Case Presentation: An 82 year old female with history of perforated appendicitis with open appendectomy at age 15, presented with 3 years of episodic abdominal pain and distention associated with nausea and vomiting. Prior episodes had resolved on a clear liquid diet, but the current episode required admission for refractory vomiting and pain. CT abdomen initially identified a fecolith and distal small bowel wall thickening suggestive of ileitis. With GI and surgery consulting, she was managed conservatively and had symptomatic improvement. She underwent colonoscopy revealing normal distal ileum, and ileal biopsies were negative for inflammation. Further review of her abdominal CT with radiology raised the possibility of Meckel’s diverticulum containing a fecolith in the region of obstruction. The patient was subsequently discharged and underwent elective laparoscopic surgery two weeks later confirming Meckel’s diverticulum in the distal ileum as the source of obstruction. Further inspection revealed an abnormality in the mesentery supplying this area of small bowel. The diverticulum was resected with a 5cm segment of ileum on either side, with primary anastomosis of the remaining small bowel. The patient had an uneventful post-operative course and full recovery with no further symptoms.
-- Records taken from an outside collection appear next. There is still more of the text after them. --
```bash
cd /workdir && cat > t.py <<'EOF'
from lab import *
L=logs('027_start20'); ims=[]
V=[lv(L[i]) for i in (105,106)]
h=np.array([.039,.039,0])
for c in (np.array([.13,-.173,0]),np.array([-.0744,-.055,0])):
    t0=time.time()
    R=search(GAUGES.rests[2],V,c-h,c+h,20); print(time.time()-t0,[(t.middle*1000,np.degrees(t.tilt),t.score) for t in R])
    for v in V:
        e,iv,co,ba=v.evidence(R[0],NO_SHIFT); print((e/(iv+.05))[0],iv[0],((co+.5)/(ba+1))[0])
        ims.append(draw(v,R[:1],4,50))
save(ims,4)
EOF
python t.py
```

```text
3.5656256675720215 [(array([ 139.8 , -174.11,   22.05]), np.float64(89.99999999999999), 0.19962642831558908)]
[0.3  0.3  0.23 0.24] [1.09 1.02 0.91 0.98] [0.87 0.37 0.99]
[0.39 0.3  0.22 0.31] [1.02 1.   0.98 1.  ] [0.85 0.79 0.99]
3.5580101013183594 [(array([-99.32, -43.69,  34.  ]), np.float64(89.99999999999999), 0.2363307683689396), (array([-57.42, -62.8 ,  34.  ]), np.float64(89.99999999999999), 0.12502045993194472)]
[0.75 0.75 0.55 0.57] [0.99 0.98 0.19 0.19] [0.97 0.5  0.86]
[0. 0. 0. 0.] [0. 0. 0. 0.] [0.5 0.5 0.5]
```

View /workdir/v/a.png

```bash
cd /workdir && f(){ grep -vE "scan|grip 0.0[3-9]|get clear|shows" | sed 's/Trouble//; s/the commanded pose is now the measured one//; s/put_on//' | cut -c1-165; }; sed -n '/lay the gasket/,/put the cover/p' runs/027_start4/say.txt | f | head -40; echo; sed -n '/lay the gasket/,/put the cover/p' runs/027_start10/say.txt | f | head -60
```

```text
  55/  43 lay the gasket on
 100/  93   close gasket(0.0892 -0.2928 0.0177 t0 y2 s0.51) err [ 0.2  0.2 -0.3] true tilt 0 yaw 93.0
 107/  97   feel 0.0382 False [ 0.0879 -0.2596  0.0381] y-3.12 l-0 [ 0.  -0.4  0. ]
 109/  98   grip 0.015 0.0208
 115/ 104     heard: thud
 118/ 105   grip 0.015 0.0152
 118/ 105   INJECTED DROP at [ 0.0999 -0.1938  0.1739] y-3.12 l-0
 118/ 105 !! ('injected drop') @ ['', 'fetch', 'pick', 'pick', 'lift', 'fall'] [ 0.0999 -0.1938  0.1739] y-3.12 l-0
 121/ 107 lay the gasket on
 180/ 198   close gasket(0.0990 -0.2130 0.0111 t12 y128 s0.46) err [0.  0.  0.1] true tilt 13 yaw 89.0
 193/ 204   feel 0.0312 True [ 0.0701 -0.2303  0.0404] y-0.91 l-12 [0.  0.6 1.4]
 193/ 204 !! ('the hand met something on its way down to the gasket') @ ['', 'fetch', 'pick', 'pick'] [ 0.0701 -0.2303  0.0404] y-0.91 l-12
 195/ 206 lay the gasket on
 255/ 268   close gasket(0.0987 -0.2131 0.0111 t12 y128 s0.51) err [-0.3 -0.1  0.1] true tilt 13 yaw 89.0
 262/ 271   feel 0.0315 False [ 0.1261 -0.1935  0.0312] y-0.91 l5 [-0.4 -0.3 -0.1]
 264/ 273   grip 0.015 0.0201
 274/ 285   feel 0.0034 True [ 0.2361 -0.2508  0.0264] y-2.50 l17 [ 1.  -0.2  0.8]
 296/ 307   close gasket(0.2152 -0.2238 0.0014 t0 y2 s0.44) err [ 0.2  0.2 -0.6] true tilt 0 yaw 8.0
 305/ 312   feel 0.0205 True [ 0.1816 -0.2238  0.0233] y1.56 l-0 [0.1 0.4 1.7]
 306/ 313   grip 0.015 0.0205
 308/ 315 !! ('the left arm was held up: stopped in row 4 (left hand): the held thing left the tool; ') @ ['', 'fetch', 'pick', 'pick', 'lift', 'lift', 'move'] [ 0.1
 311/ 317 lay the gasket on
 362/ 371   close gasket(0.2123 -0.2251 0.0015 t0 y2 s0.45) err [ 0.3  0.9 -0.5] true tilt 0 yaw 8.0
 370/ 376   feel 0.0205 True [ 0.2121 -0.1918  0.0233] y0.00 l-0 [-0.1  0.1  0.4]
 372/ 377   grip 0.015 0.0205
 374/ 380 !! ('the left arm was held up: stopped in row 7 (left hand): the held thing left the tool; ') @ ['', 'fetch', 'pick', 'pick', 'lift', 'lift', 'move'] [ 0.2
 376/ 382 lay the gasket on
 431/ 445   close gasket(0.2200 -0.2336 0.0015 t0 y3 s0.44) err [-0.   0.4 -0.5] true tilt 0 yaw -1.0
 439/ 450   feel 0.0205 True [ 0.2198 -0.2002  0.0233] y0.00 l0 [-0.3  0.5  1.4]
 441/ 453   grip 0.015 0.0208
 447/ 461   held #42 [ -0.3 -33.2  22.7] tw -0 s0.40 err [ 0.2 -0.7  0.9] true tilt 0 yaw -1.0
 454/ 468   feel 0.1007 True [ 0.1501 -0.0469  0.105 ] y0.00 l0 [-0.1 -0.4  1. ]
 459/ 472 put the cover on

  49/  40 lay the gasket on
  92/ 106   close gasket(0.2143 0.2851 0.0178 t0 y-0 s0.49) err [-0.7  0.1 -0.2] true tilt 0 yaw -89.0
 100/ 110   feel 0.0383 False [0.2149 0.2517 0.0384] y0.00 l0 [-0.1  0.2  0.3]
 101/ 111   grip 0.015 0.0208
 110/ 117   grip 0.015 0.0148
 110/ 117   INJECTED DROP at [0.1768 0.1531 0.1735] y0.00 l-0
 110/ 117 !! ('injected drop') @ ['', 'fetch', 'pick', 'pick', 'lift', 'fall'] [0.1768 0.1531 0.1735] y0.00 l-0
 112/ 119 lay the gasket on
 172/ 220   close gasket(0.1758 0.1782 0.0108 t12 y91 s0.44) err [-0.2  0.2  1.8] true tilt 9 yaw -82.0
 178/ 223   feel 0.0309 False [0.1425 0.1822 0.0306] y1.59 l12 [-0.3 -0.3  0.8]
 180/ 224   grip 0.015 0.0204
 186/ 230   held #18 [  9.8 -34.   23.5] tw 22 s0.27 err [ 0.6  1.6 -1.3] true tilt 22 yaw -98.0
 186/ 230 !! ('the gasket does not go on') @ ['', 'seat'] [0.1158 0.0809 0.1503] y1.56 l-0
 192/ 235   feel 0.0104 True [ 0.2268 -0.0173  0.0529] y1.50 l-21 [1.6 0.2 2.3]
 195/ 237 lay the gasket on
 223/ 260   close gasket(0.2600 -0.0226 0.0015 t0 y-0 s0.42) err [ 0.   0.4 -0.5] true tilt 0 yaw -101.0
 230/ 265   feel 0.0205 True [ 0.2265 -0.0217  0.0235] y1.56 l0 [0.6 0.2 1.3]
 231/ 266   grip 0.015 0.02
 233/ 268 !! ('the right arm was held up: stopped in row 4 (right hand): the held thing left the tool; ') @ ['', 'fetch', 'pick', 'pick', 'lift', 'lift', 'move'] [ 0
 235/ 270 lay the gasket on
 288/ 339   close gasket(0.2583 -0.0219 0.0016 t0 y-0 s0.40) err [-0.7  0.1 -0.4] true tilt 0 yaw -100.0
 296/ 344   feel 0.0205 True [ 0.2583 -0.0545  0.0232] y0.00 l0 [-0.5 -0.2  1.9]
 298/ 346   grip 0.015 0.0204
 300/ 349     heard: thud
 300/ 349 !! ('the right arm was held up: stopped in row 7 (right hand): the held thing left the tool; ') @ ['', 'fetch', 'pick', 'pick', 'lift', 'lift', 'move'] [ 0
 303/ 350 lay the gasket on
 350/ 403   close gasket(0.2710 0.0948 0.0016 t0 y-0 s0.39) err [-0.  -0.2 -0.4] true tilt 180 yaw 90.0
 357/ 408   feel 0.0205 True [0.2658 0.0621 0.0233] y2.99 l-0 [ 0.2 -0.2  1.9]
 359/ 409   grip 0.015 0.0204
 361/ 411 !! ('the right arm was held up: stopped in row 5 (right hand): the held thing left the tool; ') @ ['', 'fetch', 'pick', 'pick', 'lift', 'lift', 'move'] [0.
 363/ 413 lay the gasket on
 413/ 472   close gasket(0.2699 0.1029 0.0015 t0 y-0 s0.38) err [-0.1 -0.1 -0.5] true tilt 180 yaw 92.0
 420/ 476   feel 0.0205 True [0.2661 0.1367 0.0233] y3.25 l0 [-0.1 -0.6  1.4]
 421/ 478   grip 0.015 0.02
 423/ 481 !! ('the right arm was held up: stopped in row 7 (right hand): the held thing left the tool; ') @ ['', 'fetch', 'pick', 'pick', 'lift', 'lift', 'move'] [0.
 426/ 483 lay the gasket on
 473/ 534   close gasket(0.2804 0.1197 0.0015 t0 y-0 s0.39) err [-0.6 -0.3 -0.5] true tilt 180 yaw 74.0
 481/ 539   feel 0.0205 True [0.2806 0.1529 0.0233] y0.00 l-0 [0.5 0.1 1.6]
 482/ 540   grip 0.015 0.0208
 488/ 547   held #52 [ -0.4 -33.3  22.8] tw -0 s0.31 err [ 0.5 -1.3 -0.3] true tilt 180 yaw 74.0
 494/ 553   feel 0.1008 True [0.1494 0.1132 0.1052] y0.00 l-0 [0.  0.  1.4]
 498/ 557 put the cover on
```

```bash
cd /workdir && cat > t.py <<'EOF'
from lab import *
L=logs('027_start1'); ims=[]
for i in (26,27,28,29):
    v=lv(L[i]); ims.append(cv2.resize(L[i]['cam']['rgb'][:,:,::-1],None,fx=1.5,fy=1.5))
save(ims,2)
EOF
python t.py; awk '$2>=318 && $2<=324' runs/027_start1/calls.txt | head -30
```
Discussion: Meckel’s diverticulum is the most common congenital abnormality of the gastrointestinal tract, occurring in approximately 2% of the population. It is a true intestinal diverticulum that results from the failure of the vitelline duct to obliterate during early fetal development. Ninety percent of diverticula are within 90 cm of the ileocecal valve. Meckel’s diverticula contain ectopic tissue in 55% of cases, most commonly gastric mucosa and pancreatic tissue. Results of the largest published case series on complicated Meckel’s diverticula estimated the lifetime risk of developing complications at 4.2%. Despite the belief that the incidence of complications decreases with age, two long term observational studies found an even age distribution in patients with complications. Major complications are hemorrhage, obstruction, intussusception, diverticulitis, and perforation. Bleeding is the most common complication in children, resulting from heterotopic gastric mucosa leading to ulceration. Most adults present with obstruction or diverticulitis. Small bowel obstruction may be caused entanglement of a loop of small bowel around a fibrous band or within a mesodiverticular band, intussusception, volvulus, incarceration within a hernia sac, chronic diverticulitis, foreign body/enterolith, or neoplasm. Abdominal plain films or upper GI series are rarely helpful, although CT scans can occasionally be diagnostic, as was illustrated in our case. The most useful method of detection is technetium-99m pertechnetate scanning; however, the technetium scan depends on uptake by heterotopic gastric mucosa which is not present in all diverticula. The scan has a sensitivity of 85% and a specificity of 95 % in children, but in adults, sensitivity falls to 62.5% and specificity to only 9%. Definite management of symptomatic diverticula is surgical resection, but controversy remains as to appropriate management for incidentally identified, asymptomatic diverticula.
Conclusions: Meckel’s diverticula should be considered in the differential for adult patients presenting with small bowel obstruction, particularly in those lacking other risk factors for obstruction.